He probably never said it but many attribute to Luther a famous quote that if he knew the world would end tomorrow he “would plant a tree today”. Whether he said it or not it sounds like something Luther would say. His articulation of the faith was incredible. “For whatever reason, in the ineffable wisdom of God, the speech of Martin Luther rang clear where others merely mumbled,” says American Evangelical theologian Mark Noll, in “First Things” back in 1992. Luther’s preaching resonates with a knowledge that he is placed in the great story of God by the suffering and death of Christ.

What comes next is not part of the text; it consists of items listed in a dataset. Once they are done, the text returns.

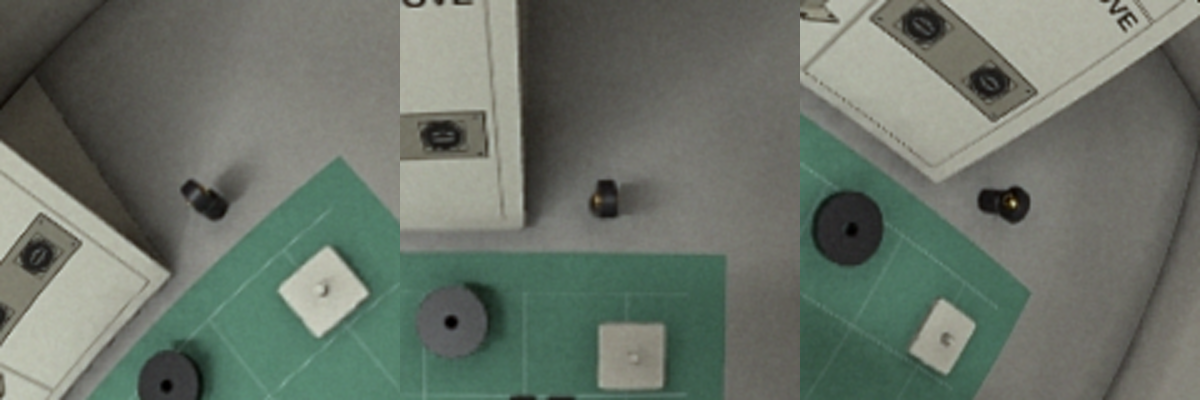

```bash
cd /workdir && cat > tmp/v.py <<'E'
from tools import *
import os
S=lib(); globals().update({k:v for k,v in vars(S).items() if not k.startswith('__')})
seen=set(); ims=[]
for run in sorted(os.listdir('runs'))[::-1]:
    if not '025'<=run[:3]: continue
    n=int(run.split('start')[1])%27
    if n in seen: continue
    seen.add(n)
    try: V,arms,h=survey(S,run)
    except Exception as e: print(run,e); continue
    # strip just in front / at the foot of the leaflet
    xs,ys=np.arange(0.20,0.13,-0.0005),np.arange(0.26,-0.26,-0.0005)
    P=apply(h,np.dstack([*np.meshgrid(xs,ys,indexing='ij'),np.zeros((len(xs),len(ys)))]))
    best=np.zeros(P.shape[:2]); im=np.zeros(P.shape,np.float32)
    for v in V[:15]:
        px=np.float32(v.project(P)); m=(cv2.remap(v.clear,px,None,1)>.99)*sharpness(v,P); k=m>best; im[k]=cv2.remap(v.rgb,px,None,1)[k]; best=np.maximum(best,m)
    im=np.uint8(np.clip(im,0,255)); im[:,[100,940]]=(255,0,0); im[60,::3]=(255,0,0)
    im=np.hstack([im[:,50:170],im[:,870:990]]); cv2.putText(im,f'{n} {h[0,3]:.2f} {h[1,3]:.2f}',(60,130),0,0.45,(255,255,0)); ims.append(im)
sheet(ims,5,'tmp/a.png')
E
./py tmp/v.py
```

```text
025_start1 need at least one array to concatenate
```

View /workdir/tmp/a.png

Luther didn’t just preach about hell, he was there in his self conscious desire to appease God. Luther didn’t just preach about heaven, he was there when the Spirit revealed to him the Gospel. Luther didn’t just narrate the events of the Nativity, he was there every Lord’s Day when Christ was born anew in his heart and gifted to him again in the Holy Supper. He didn’t just talk about Calvary; he was there and knew that every drop of blood and every groan was brought about by what he was and what he had done by “his fault, his own fault, his own most grievous fault”. He didn’t just talk about discipleship and taking up the cross and following Christ, he did it when the world and the flesh and the devil tried to destroy him because of Christ and the Gospel. He didn’t narrate the Gospel, he lived in it. He was not an actor reading a script, he was a living member of the body of Christ living in Christ’s story, proclaiming with a living voice a living Savior.
The tree being planted at a Project 24 Center in Kenya in a time when the world seems to be coming apart is a part of what we are as Lutherans. Translated into the story of God by God’s action in Christ we are free to live in Christ and our neighbors. “These are the two things in which a Christian is to exercise himself, the one that he draws Christ into himself, and that by faith he makes him his own, appropriates to himself the treasures of Christ and confidently builds upon them; the other that he condescends to his neighbor and lets him share in that which he has received, even as he shares in the treasures of Christ”.